In June 1982 a dispute arose between the Plaintiffs and the first-named Defendant (to whom I shall refer as "the lessor") as to the amount of the service charge payable by them respectively. The basis of that dispute is set out in a letter dated the 4th of June 1982 from Messrs. Tormey and Co., the Solicitors on behalf of the Plaintiffs to the Secretary of the lessor or its predecessor in title. In September of 1982 the solicitor on behalf of the Plaintiffs threatened to invoke the arbitration clause contained in the lease and by the middle of the following year agreement had been reached between the parties to appoint the Arbitrator and the Arbitrator himself had agreed to act as such. It is significant to note that at that stage the auditors or accountants to the lessors, Messrs. Stokes, Kennedy, Crowley and Co., had issued certificates for the years 1980,'81 and '82 determining the service charge payable by each tenant in respect of every square foot of space comprised in his unit, at £1.49, £1.32 and £1.34 respectively. Having regard to the existence of those certificates and recognising the terms contained in the leases under which the premises were held by the Plaintiffs,it seems reasonable to assume that the parties and their advisers must have been conscious of the fact that an important issue - if not the decisive issue - between the parties would be whether such certificates were indeed final and binding or whether the Plaintiffs could dispute the findings implicit in those certificates.
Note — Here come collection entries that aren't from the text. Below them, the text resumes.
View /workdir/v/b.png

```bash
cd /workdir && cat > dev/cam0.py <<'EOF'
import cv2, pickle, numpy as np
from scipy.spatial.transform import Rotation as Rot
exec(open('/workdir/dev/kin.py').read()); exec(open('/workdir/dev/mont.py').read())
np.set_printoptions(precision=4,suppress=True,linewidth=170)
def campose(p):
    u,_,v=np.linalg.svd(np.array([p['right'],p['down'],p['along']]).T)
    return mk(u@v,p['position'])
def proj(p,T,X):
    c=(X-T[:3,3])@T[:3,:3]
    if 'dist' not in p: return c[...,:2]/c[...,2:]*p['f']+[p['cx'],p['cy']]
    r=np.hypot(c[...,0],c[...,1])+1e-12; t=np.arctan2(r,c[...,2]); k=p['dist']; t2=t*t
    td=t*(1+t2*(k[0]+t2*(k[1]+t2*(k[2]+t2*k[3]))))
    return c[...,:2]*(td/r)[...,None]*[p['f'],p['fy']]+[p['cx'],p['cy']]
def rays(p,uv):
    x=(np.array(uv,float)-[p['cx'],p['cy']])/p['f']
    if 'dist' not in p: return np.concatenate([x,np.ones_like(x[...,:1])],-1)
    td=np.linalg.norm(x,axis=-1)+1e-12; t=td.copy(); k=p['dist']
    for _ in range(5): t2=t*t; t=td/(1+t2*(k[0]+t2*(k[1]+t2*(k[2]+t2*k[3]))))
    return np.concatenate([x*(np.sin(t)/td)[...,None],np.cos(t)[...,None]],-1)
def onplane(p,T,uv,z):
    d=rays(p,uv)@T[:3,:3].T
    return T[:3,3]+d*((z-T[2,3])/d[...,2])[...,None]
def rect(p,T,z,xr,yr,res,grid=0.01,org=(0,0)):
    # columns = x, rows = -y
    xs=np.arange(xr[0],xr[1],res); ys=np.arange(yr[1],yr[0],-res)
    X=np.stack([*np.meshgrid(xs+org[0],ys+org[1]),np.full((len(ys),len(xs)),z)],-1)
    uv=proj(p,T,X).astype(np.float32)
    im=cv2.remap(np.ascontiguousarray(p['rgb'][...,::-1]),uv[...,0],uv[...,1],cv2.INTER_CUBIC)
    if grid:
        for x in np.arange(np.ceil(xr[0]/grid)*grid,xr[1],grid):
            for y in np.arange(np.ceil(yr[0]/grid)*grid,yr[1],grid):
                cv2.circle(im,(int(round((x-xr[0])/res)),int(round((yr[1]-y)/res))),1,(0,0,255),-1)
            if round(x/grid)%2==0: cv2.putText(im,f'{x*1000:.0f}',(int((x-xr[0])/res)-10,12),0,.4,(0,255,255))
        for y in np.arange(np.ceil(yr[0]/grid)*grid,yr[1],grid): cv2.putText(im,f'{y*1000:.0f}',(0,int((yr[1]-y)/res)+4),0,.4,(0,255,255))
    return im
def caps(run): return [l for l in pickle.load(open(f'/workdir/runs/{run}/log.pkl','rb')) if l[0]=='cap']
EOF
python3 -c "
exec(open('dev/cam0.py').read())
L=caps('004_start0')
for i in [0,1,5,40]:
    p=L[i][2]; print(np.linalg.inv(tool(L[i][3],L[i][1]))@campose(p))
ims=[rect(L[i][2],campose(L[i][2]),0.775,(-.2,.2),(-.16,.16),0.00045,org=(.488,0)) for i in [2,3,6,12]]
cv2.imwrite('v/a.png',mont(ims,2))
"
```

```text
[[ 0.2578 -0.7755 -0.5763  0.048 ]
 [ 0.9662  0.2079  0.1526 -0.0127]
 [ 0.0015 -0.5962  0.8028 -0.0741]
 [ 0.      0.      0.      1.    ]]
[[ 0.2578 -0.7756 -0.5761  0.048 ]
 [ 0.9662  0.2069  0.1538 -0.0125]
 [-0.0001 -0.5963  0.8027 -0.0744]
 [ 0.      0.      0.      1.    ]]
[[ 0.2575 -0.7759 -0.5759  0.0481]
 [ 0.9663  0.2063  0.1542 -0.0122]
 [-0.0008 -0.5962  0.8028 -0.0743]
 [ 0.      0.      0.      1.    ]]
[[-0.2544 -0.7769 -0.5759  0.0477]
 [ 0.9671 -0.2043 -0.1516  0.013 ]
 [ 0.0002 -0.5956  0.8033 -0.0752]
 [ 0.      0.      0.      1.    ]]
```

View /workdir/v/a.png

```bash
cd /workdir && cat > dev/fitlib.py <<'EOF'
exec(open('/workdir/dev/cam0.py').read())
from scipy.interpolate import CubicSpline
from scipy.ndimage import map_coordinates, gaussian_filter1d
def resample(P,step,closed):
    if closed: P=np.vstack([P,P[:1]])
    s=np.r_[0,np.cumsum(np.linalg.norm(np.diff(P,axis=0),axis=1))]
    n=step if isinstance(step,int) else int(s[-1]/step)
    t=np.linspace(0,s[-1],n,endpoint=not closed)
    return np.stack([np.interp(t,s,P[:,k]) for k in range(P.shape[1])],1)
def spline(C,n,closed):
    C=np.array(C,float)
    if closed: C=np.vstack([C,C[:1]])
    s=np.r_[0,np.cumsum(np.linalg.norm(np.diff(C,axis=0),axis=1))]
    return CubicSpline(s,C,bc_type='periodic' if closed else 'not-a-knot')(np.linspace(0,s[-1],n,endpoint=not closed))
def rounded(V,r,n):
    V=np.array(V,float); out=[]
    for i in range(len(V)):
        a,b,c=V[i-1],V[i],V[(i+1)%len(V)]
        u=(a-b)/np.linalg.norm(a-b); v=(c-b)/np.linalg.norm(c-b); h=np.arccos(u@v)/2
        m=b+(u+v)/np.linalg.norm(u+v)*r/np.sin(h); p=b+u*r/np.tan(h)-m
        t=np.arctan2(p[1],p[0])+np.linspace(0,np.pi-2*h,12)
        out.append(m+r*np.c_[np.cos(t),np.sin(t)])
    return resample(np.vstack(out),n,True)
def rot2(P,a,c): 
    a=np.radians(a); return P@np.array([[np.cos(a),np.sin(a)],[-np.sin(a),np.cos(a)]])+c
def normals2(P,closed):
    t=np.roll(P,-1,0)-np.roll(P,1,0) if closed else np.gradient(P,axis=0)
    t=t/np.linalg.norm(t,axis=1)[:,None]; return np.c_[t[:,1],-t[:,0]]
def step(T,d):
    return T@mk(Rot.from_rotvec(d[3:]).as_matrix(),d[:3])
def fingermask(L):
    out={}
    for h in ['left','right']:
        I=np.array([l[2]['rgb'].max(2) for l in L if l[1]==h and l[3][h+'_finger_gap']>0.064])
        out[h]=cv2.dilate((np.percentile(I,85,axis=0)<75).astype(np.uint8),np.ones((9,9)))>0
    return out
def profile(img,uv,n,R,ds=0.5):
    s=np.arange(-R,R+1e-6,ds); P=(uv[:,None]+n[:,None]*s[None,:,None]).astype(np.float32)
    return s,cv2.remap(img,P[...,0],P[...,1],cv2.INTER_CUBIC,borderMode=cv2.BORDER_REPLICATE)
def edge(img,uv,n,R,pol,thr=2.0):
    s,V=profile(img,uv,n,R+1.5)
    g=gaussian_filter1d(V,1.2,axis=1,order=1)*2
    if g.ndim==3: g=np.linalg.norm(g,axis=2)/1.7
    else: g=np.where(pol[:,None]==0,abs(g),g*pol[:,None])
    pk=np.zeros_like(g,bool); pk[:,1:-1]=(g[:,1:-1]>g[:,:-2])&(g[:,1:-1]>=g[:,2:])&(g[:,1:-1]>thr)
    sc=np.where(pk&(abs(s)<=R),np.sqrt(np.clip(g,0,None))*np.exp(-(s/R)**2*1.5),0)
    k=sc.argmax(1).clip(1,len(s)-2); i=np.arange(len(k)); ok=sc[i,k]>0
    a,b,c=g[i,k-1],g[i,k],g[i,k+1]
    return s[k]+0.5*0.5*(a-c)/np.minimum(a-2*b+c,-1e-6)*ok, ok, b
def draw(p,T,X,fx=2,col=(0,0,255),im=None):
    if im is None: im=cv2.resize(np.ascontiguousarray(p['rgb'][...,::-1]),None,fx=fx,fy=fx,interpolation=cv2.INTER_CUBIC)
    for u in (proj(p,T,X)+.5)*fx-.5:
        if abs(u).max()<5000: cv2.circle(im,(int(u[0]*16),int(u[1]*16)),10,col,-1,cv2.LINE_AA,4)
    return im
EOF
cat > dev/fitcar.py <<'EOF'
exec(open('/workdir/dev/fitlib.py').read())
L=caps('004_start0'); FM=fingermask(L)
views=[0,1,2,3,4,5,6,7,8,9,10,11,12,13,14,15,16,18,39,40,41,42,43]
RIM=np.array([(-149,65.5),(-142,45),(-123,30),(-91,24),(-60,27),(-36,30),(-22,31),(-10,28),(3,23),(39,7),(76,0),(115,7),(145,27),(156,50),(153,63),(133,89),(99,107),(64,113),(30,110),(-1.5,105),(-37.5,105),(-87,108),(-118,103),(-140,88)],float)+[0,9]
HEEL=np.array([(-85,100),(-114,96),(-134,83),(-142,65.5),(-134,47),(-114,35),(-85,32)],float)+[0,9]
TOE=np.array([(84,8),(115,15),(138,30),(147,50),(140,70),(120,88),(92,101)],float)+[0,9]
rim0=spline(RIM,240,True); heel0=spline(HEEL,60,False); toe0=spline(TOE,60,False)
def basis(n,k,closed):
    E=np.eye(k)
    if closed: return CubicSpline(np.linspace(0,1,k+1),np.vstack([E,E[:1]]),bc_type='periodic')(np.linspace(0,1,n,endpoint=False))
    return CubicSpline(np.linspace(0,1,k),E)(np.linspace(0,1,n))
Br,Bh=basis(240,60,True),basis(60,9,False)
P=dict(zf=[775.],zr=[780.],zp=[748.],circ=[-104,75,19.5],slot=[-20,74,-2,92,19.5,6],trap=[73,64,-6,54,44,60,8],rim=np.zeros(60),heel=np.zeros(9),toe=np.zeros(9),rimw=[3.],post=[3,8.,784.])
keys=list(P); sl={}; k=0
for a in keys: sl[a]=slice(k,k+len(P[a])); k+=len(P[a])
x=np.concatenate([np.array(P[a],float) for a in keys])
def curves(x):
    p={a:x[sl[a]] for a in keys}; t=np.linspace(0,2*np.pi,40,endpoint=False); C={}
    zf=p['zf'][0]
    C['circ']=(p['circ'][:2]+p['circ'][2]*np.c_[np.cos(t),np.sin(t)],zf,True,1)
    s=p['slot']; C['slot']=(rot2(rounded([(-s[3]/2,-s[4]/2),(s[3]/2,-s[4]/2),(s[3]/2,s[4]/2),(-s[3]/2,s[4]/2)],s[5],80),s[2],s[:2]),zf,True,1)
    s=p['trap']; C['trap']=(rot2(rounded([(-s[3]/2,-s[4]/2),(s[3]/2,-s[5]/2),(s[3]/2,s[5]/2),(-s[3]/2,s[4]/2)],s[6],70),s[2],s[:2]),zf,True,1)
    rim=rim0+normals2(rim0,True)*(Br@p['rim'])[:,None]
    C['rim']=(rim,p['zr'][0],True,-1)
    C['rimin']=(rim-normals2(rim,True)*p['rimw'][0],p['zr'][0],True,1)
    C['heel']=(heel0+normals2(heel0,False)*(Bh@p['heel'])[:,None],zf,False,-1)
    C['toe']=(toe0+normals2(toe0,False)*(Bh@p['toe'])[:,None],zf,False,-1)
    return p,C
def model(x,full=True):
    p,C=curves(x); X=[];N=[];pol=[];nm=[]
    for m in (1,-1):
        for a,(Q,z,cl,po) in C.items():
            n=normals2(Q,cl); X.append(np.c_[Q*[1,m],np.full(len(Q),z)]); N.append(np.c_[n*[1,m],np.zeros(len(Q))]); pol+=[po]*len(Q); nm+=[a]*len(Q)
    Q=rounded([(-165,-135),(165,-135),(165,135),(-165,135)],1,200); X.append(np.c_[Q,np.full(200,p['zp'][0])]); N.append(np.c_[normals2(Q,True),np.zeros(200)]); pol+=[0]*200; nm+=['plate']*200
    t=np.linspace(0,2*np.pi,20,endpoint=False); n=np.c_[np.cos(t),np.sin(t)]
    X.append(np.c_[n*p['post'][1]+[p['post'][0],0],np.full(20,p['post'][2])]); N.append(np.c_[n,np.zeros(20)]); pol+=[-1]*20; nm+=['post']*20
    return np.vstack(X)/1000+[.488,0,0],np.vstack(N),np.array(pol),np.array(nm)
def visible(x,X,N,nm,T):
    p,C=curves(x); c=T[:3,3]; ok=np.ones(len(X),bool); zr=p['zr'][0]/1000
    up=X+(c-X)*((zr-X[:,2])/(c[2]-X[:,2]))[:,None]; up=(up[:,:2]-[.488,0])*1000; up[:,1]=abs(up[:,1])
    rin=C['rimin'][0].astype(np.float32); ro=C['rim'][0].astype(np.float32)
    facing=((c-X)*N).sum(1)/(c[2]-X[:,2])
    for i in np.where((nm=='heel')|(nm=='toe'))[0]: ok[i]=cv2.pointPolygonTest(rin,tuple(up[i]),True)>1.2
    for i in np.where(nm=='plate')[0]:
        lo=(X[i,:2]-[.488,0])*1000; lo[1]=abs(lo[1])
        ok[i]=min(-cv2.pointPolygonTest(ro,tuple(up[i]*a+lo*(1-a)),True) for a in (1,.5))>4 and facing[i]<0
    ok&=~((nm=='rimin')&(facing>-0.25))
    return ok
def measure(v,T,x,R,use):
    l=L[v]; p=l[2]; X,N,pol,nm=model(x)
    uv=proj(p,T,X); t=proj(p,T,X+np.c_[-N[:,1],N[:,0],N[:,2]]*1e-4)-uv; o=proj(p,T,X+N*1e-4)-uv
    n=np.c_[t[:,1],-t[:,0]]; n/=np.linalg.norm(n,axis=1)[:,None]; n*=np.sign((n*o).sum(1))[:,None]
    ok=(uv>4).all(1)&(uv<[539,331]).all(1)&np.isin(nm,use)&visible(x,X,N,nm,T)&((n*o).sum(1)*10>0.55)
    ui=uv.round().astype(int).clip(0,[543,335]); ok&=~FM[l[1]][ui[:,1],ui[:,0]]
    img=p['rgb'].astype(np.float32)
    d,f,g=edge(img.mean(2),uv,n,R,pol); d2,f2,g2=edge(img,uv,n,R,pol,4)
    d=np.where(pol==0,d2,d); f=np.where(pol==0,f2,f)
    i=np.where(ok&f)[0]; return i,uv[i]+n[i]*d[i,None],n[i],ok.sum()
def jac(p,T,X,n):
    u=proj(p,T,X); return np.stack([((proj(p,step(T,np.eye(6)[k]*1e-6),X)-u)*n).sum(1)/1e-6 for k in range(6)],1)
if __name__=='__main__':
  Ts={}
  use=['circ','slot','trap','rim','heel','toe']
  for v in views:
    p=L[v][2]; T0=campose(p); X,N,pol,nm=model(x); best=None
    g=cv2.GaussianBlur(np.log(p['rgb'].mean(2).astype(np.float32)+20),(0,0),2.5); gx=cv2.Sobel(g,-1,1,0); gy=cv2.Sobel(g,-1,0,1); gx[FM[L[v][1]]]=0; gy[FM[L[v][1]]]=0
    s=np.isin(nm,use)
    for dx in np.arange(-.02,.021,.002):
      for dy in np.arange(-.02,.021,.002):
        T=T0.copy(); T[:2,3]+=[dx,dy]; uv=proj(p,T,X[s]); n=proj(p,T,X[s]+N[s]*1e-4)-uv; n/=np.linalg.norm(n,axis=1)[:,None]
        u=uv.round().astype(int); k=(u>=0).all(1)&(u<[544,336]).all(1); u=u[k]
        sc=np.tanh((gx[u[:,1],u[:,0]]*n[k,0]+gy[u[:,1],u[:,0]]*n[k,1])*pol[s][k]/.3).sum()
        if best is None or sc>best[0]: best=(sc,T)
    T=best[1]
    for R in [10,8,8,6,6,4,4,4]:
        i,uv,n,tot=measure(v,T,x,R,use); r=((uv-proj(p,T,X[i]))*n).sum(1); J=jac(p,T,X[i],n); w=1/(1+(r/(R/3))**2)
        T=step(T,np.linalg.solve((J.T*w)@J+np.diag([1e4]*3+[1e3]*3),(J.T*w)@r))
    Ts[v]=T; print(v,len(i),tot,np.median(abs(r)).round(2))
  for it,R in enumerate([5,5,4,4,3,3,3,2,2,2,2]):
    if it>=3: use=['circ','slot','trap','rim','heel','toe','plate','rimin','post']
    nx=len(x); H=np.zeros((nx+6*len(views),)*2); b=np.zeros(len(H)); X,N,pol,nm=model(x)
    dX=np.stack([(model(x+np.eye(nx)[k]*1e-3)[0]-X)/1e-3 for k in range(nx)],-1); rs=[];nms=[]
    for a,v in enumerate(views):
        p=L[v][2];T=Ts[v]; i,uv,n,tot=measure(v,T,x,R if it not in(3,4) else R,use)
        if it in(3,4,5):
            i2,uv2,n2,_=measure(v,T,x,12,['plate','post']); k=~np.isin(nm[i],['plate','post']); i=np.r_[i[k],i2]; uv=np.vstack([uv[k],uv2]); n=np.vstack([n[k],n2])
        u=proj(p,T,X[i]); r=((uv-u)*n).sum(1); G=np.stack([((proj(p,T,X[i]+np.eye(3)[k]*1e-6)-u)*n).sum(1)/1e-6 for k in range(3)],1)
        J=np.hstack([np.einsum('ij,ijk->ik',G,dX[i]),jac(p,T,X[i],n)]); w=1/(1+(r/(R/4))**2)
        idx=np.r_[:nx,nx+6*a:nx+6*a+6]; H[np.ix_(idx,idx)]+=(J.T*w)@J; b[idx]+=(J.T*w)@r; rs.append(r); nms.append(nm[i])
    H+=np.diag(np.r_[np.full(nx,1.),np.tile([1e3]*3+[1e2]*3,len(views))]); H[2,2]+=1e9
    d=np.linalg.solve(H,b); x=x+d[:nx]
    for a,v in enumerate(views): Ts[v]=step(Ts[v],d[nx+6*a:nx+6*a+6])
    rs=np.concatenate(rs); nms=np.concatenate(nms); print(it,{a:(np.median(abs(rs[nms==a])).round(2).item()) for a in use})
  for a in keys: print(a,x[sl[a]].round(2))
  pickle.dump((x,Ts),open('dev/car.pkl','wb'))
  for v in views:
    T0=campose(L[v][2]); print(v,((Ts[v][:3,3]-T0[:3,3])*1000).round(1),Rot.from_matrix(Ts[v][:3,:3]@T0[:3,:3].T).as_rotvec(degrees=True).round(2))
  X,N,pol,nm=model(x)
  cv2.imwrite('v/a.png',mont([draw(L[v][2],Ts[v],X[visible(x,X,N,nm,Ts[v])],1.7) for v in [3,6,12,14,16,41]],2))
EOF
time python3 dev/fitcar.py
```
However, doubt is cast upon the validity of this assumption by the fact that the Plaintiffs proposed the appointment of an accountant as Arbitrator and not - as one might have expected having regard to the nature of the issue adumbrated - a lawyer.

8

However, any possible misunderstanding as to the nature of the issue arising must have been dispelled by a letter dated the 24th of August 1983 from the solicitors on behalf of the lessor to the Arbitrator of which a copy was sent to the solicitors on behalf of the Plaintiffs in which the writers expressly stated as follows:-

"We feel that the tenants cannot go behind the certificate of the landlord's auditors in relation to the moneys...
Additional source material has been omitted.